JDK ArrayList Implementataion

Class hierarchy:
Object
  AbstractCollection
     AbstractList <--but Weiss's implementation doesn't have this level
         ArrayList

The book looks at AbstractCollection first--some common code for many collections, or default code begging for overrides--
isEmpty--can always be done by size()
clear--can always be done by iteration + remove, but there might be a better way
add--shows what should happen if no real "add" operation is appropriate, otherwise override

contains, remove--full sequential search, note use of element equals  (override if possible to do better)  We are of course using the equals of the object's runtime class, assuming it's there.  Recall the trickiness of getting this right with inheritance.

toArray-- primitive one is straightforward, but parametrized one uses reflection
                  Note that we need <AnyType> IS-A <OtherType> to allow the element copy.
    Ex.   a1 = ArrayList of Circles
            Shape[] a0 = new Shape[1];  // set up model of what we want
         Shape[] shapes =  a1.toArray(a0);
All we're getting out of all of this is type checking at compile time and avoidance of downcasts.  We could put
  Shape[] shapes = (Shape [])a1.toArray();
and the downcast will work at runtime because a1 has Circles in it.

toString--uses StringBuilder, the newer faster version of StringBuffer--read about it on pg. 528.

ArrayList itself: extends AbstractCollection<AnyType> implements List<AnyType>     a little simpler than JDK

has one array "theItems", size, modCount for iterators
size vs. array size:  sometimes the array won't be all used.

clear--does override

get, set--see O(1)

Note that set doesn't increment modCount--no change to *data structure*, just value held in it.

contains, remove--both call helper findPos, which checks for matching nullness as well as .equals.

remove(idx) moves elements down, but doesn't shrink array itself.

ListIterator for ArrayList

Iterators--recall that the current position is between two elements of the list (positions 1, 2, ..., n-1), or before all elements (position 0), or after al (position n).

private inner class as expected
expectedModCount = initial modCount from outer object
   
What's this nextCompleted, prevCompleted for?

Go back to ListIterator contract, pg. 221:
remove:   Removes the last item returned by next or previous.  Can only be called once after next or previous.

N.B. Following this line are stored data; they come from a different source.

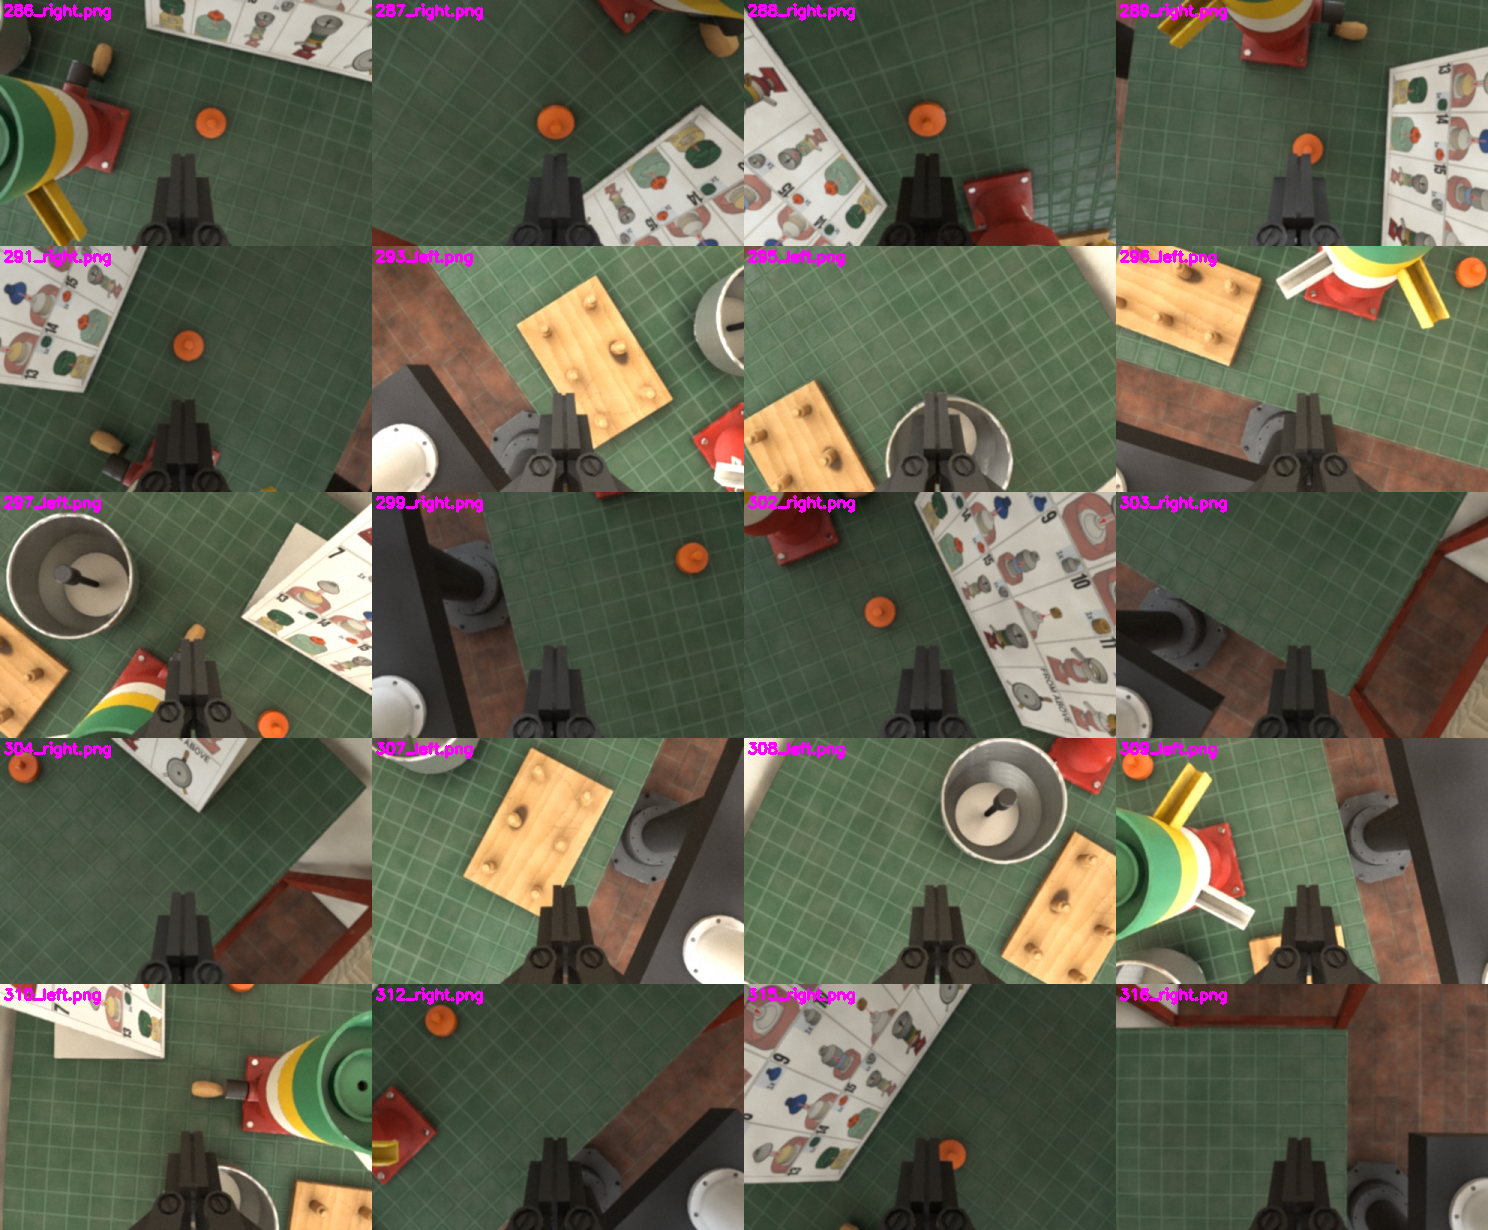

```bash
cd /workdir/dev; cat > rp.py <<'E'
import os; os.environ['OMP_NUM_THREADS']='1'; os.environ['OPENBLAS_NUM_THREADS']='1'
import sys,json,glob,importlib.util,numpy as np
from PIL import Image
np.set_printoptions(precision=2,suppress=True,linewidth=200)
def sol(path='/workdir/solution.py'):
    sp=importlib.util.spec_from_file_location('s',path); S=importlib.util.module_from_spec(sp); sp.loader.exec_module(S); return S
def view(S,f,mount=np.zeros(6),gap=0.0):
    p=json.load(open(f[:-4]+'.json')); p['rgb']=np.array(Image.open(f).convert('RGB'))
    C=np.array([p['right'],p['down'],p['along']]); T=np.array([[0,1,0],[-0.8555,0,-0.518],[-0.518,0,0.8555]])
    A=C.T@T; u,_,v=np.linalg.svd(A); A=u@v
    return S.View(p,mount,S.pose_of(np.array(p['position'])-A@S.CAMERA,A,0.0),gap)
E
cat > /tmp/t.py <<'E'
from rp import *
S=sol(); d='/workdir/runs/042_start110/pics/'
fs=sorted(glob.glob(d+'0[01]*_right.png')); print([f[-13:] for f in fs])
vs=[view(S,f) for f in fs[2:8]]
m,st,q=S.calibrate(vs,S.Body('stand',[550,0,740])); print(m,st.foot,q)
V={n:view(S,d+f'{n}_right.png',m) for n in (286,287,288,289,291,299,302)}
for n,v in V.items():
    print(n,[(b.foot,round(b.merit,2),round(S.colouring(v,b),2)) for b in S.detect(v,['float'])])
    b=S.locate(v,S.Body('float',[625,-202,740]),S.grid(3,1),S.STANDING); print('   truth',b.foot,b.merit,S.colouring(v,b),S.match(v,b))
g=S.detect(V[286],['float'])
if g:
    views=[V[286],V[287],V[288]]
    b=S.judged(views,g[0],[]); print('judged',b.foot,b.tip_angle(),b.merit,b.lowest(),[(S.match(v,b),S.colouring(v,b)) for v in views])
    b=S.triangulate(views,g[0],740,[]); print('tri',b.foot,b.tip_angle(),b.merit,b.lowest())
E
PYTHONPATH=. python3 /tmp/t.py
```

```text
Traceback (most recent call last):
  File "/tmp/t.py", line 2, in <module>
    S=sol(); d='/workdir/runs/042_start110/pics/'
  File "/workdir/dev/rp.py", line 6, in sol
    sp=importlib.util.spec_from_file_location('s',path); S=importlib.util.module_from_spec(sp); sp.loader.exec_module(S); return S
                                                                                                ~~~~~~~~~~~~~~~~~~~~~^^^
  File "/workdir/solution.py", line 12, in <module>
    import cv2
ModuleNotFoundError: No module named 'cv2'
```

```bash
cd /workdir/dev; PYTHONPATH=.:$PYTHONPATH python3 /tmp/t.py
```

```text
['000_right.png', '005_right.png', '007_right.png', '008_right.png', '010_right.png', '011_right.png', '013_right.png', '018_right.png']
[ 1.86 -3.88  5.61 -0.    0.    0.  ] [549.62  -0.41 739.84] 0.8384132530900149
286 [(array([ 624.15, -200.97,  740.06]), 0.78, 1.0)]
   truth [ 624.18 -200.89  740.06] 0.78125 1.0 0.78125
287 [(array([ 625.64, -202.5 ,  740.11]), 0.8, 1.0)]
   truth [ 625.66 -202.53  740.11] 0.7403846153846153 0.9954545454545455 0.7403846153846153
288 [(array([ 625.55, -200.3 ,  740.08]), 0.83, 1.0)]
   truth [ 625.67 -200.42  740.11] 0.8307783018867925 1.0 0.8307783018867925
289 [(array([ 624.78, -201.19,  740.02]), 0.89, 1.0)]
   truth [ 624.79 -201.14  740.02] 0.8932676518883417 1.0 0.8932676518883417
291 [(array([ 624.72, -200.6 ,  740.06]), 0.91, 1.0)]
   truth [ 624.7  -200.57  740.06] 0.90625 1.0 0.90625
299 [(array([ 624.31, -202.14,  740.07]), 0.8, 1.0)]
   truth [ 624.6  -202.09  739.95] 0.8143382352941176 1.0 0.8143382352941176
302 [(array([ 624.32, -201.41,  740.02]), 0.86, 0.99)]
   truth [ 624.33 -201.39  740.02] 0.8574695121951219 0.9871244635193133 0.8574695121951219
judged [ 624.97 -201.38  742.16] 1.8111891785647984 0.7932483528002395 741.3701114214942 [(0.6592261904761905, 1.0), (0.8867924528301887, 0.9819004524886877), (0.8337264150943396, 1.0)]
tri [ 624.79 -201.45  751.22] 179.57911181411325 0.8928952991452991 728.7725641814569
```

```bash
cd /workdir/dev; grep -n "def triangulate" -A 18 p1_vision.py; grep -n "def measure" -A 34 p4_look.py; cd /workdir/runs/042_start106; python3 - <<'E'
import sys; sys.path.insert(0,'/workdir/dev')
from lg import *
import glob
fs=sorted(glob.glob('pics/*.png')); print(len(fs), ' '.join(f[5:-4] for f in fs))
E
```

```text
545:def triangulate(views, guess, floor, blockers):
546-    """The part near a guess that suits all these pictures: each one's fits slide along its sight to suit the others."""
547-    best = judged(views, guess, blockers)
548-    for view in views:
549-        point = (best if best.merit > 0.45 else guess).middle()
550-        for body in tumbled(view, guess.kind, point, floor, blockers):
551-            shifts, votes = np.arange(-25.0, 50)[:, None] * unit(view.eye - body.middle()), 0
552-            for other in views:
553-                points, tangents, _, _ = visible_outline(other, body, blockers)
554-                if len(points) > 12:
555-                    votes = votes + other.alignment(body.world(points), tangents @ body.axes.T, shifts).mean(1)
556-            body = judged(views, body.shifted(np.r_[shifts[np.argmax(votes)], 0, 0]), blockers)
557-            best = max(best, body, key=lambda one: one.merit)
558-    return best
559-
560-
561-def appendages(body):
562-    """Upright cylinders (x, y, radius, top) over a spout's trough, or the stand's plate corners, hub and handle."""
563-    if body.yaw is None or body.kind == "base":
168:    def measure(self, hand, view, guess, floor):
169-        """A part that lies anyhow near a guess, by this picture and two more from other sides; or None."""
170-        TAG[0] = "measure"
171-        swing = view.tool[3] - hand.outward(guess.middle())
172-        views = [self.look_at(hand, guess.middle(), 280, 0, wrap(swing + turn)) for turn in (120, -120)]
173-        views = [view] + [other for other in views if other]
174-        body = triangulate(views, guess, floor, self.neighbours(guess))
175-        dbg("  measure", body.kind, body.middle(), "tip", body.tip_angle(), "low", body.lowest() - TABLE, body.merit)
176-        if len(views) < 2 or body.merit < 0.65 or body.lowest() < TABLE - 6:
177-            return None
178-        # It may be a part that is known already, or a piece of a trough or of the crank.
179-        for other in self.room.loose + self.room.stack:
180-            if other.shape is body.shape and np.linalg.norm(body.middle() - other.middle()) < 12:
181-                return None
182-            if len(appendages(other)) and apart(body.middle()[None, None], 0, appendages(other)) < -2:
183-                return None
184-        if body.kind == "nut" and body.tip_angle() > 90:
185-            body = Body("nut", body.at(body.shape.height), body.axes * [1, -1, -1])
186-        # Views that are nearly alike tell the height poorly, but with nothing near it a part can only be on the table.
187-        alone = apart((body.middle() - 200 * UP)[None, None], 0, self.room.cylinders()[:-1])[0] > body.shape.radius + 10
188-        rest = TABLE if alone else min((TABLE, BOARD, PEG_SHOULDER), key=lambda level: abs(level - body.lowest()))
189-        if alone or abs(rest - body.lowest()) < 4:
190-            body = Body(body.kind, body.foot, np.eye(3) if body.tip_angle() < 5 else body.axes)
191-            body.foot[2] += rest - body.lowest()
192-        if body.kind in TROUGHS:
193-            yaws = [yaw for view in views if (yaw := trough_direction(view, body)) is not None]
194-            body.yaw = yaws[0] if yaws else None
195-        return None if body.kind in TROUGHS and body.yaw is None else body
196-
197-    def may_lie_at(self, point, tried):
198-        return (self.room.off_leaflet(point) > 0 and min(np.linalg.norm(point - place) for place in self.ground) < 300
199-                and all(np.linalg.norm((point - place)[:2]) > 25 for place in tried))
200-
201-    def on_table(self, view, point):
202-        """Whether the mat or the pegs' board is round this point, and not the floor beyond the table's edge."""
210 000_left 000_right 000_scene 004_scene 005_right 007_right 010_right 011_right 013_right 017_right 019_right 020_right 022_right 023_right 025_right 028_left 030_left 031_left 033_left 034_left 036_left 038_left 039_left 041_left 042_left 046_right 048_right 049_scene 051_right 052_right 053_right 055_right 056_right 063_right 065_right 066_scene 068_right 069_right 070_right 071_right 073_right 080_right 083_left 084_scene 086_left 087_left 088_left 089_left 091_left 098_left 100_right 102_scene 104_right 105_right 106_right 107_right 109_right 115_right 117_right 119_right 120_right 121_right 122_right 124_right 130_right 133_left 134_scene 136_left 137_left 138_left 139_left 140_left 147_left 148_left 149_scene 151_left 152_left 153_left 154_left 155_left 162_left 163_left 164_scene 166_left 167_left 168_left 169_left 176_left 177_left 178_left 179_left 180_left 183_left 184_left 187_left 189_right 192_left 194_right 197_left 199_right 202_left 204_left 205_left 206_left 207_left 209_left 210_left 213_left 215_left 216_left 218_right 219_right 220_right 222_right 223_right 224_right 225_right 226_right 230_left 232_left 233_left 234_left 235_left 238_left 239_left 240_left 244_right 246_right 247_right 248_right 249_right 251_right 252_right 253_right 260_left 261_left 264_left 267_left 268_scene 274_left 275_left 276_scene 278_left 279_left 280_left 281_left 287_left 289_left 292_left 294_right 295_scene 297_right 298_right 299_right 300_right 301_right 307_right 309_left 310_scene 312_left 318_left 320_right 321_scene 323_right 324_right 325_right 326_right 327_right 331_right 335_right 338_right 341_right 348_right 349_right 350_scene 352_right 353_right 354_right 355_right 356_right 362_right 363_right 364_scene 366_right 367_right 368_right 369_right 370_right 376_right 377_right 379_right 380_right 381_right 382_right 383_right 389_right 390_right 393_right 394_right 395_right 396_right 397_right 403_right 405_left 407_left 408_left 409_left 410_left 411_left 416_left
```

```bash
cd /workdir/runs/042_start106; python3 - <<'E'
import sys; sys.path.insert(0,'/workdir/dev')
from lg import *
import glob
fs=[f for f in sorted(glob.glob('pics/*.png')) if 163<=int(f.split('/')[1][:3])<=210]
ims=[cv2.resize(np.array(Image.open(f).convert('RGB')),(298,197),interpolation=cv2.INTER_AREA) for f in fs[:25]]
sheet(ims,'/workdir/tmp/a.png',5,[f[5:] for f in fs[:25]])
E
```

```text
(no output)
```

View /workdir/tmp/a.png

That means we have to track next and previous and disallow sequences like

next, remove, remove
          ^removes element returned by next
                          ^ it's gone!

whereas   next, remove, previous, remove  is OK
                          ^ removes element e1 returned by next, closing up list
                                           ^ steps across element that used to be before e1
                                                          ^ removes element that used to be before e1

Thus each "next" or "previous" authorizes a possible remove and must be remembered in the iterator.

We can show that nextCompleted is true if and only if next has been called and no other calls to previous or remove have since been called., so it's OK to do a remove, which will remove the element returned by that next call.

Similarly with prevCompleted.

So only one of nextCompleted and prevCompleted can be true, and it shows which one (of the two around the current position) should be removed when a remove comes in.

Look at code to prove the definitions and see the action in remove.